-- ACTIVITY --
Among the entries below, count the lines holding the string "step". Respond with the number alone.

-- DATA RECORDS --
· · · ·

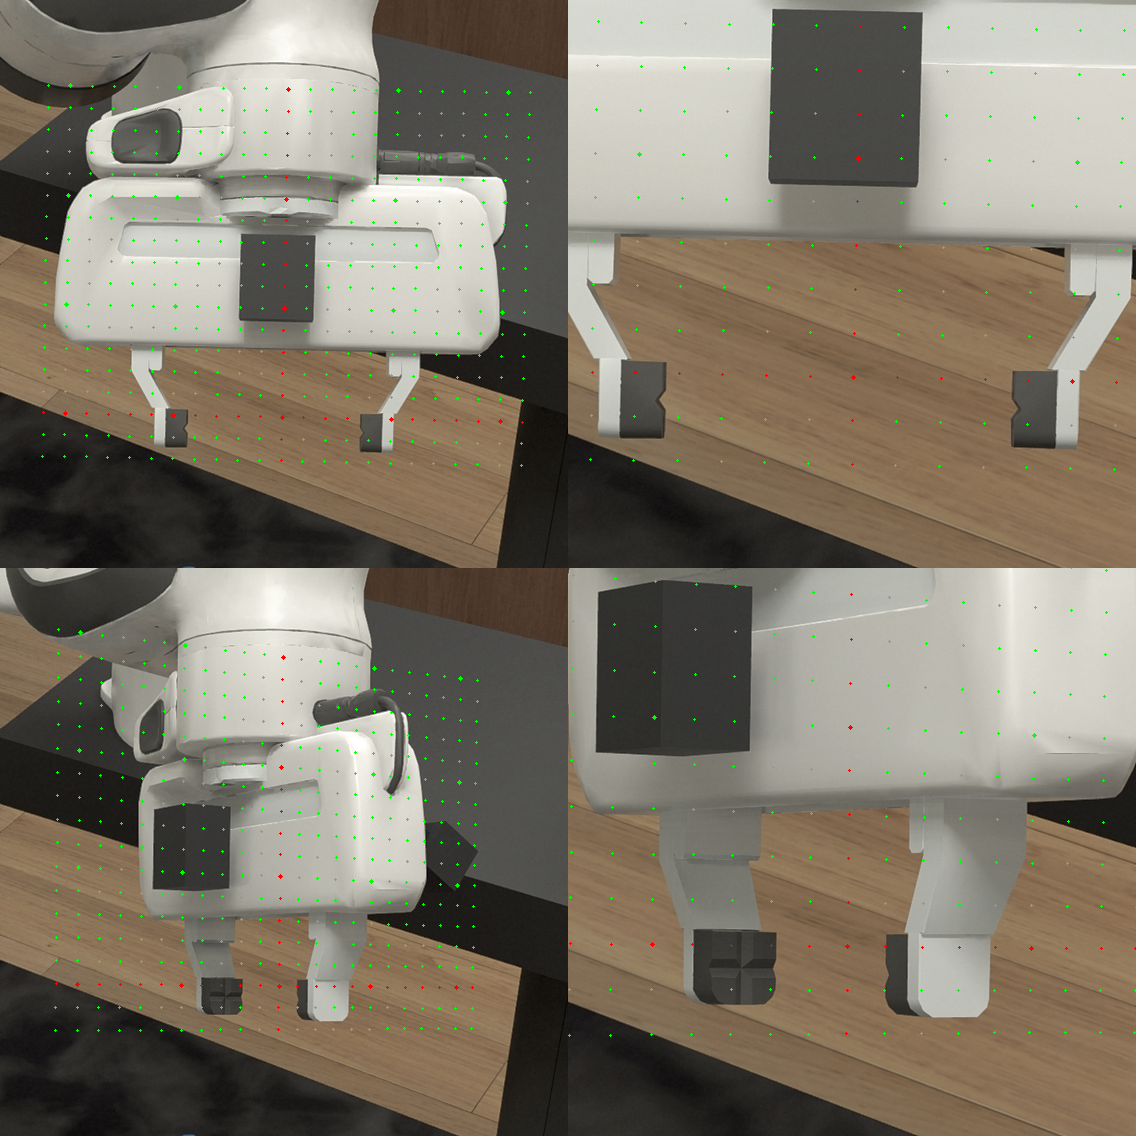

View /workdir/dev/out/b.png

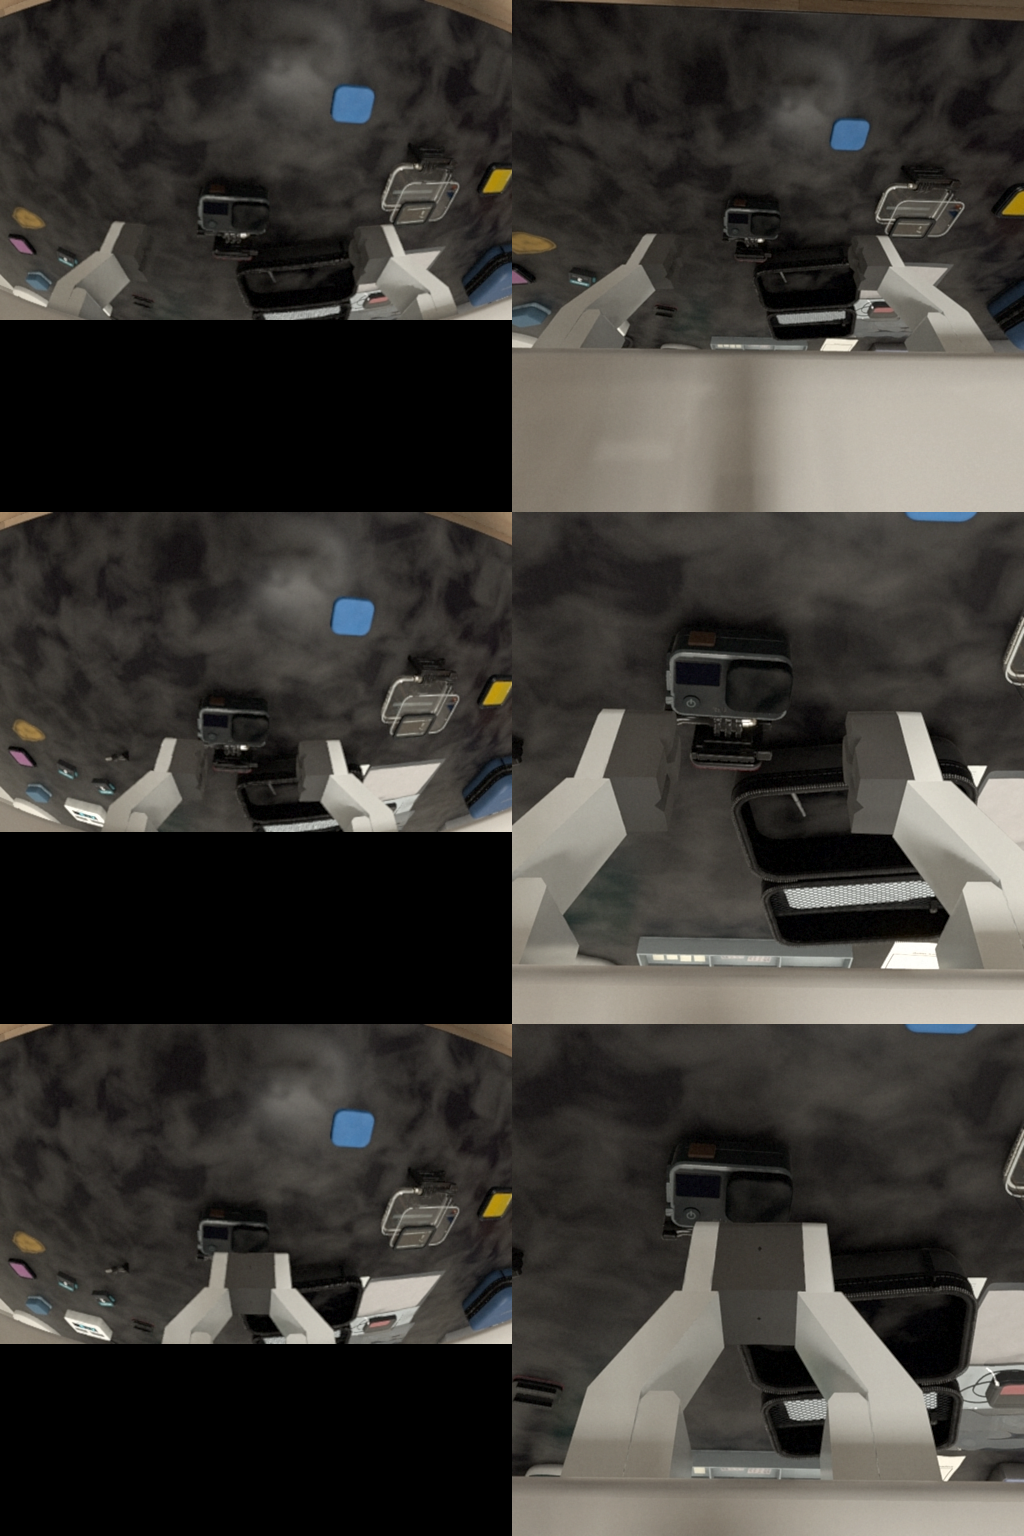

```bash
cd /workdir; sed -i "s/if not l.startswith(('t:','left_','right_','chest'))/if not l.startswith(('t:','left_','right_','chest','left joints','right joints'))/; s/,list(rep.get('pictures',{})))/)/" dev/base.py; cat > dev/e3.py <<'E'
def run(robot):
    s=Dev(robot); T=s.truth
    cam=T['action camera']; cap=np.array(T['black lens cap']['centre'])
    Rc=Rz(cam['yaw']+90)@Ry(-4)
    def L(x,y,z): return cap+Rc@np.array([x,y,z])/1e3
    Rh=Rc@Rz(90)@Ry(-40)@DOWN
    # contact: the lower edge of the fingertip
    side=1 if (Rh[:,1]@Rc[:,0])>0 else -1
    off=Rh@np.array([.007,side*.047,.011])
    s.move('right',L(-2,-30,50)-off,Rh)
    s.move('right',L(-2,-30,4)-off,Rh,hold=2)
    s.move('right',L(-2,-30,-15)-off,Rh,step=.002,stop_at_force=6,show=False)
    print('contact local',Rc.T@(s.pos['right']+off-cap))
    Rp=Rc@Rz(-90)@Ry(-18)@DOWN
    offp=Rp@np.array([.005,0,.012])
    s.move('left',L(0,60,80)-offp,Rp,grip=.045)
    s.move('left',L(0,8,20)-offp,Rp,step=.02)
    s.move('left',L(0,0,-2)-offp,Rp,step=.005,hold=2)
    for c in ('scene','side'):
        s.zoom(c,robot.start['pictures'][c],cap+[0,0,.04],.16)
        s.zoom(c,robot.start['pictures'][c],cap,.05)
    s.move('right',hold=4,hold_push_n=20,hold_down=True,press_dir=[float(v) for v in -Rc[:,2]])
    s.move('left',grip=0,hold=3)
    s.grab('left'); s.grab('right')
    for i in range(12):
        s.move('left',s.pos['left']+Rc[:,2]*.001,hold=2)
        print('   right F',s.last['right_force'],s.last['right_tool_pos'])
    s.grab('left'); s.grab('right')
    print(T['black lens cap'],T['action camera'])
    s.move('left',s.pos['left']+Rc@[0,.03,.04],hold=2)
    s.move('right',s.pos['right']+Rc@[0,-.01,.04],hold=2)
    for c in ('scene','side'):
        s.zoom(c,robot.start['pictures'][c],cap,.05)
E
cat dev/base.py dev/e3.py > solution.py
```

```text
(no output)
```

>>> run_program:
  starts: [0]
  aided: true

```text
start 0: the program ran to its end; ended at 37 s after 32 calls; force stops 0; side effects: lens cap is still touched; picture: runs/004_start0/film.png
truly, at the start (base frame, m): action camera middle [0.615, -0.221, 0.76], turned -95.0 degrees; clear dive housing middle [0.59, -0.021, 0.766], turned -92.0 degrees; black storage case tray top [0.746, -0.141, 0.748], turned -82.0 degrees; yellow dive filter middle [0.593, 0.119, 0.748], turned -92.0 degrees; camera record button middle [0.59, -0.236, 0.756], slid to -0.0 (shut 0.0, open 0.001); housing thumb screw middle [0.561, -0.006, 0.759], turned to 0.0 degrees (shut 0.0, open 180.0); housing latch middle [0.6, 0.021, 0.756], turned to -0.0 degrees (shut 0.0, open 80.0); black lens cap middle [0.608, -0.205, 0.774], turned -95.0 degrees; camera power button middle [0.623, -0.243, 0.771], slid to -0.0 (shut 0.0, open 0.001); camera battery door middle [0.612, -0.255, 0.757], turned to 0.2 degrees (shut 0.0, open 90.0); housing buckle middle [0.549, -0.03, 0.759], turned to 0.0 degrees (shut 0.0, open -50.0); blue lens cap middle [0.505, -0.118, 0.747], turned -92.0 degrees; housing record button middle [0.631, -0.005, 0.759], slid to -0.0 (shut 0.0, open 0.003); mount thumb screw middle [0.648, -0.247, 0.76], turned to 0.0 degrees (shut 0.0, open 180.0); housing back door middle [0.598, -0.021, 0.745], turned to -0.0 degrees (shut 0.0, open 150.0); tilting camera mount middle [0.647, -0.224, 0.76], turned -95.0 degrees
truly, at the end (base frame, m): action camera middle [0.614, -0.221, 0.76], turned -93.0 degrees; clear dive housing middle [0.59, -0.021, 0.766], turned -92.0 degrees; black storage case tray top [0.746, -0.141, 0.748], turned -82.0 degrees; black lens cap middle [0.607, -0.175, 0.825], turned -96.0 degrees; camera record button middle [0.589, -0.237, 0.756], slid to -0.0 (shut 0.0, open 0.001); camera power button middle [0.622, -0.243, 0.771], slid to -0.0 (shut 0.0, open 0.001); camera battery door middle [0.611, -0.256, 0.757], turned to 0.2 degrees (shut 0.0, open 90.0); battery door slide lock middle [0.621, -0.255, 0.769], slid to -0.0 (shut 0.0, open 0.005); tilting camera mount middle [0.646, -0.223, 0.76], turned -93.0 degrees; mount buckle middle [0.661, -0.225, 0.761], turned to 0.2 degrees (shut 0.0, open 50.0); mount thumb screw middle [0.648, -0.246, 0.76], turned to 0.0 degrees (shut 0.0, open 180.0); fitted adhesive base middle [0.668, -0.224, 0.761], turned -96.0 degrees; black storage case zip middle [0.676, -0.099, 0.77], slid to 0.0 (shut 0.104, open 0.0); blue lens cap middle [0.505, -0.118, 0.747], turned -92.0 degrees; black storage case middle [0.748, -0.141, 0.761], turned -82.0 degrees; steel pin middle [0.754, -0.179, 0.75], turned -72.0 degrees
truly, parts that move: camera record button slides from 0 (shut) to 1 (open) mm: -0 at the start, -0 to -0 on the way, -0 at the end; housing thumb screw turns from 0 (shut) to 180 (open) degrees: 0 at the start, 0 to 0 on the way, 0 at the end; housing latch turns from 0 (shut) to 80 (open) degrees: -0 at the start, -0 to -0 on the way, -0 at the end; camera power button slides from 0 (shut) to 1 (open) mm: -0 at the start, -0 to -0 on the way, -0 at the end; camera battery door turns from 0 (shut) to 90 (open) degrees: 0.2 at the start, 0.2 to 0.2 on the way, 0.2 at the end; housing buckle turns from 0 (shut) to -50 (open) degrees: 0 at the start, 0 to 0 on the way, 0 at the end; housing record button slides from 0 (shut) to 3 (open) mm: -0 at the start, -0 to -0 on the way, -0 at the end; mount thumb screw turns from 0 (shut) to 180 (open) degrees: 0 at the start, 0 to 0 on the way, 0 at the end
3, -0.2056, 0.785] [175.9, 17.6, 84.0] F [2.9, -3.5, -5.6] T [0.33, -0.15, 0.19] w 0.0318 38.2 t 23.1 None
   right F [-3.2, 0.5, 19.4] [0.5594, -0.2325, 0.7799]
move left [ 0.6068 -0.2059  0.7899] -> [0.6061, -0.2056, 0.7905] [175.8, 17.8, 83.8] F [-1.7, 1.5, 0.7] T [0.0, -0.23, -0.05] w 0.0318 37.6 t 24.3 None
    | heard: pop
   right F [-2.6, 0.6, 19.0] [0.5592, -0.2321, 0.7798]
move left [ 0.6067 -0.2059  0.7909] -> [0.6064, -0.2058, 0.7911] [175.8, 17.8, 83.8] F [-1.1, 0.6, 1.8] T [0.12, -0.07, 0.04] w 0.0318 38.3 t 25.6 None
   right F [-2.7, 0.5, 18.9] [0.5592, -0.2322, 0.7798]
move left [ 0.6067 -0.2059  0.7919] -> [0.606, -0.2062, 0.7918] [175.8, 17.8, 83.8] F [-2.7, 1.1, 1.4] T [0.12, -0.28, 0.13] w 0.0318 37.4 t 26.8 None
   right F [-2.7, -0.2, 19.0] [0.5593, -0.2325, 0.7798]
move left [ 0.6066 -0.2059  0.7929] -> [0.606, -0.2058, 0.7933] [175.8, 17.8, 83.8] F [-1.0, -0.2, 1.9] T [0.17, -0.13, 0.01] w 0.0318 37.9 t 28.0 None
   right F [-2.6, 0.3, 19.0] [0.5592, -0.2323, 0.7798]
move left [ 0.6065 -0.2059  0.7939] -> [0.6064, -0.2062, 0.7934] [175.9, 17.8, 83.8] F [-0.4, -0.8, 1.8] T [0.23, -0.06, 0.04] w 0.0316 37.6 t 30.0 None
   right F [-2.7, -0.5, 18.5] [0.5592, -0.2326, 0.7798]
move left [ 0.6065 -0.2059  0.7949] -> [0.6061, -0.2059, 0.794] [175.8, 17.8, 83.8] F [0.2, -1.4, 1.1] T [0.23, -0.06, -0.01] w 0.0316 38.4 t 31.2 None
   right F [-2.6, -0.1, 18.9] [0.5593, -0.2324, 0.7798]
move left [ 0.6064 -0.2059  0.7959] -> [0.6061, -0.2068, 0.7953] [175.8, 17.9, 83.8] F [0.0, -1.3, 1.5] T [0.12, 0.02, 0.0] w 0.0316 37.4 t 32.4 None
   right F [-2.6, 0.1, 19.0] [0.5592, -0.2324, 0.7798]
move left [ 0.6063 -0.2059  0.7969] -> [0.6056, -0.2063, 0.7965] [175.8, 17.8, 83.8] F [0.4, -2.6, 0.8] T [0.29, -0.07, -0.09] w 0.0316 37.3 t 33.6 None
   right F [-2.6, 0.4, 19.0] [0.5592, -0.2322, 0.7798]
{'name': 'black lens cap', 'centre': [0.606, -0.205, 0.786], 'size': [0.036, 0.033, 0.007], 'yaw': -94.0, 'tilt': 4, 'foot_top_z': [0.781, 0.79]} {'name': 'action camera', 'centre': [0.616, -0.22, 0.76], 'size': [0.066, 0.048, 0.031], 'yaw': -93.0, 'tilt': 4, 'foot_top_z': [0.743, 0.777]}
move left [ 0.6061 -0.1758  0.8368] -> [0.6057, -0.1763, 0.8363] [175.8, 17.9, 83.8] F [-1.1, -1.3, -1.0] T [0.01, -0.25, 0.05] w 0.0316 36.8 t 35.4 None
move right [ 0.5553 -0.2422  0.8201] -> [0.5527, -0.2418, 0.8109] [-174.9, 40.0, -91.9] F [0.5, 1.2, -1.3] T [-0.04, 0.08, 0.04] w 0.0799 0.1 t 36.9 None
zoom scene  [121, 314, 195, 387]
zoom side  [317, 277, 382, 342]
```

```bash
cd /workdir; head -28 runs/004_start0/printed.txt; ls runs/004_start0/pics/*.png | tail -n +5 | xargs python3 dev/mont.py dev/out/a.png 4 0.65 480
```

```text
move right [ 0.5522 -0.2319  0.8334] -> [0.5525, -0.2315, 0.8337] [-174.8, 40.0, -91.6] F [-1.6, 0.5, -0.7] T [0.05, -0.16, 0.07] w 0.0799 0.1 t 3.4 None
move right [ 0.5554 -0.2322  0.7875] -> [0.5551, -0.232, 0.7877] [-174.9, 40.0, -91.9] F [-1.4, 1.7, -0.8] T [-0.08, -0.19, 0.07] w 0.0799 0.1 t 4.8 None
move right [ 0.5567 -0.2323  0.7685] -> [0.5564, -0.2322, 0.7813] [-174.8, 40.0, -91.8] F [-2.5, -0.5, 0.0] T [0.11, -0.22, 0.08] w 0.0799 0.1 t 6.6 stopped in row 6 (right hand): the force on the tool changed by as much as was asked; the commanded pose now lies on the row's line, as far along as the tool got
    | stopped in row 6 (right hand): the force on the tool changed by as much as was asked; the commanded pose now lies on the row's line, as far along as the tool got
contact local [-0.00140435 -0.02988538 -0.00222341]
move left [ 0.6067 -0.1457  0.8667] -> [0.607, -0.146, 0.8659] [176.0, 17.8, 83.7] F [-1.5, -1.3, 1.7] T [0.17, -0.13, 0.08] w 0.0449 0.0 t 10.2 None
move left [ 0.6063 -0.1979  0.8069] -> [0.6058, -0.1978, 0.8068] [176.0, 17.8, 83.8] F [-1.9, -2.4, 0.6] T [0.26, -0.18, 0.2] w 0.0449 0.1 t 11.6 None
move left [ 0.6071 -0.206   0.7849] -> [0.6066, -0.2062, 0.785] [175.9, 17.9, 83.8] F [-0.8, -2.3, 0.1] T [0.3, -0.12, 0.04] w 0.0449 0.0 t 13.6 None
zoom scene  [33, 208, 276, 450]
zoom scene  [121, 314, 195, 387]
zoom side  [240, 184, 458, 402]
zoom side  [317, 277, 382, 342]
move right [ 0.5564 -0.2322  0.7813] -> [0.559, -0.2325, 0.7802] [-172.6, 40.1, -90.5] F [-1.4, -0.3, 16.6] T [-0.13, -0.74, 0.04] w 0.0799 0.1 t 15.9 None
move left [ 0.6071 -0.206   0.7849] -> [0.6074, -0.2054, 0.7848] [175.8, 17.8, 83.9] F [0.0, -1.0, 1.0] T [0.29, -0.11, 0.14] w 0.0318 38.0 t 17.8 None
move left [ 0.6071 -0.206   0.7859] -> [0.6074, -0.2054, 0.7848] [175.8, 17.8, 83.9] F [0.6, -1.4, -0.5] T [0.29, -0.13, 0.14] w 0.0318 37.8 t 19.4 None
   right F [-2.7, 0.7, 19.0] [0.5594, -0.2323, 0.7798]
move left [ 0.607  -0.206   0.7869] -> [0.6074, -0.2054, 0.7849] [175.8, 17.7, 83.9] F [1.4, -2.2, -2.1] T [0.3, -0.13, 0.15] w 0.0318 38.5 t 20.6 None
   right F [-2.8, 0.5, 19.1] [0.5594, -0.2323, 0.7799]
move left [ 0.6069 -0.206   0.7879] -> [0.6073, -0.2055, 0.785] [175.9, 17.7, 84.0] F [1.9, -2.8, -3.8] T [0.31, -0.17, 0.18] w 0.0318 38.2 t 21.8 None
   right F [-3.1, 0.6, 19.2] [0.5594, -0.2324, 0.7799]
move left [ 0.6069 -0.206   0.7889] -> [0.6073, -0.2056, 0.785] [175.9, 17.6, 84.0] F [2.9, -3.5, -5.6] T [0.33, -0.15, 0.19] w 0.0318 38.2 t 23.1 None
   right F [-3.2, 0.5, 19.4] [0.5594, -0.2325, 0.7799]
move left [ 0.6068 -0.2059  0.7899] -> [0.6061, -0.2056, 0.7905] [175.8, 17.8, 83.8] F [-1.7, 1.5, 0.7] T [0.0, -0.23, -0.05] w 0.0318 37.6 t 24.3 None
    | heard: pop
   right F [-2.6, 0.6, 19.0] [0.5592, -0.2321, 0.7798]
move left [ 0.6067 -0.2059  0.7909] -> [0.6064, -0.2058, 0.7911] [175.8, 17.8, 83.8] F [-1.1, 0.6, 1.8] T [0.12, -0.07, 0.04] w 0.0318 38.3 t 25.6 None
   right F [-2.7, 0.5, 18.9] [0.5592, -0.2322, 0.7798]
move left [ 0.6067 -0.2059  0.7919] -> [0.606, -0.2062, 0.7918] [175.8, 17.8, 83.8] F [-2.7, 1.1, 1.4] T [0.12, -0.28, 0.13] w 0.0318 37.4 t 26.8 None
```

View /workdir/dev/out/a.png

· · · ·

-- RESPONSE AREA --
3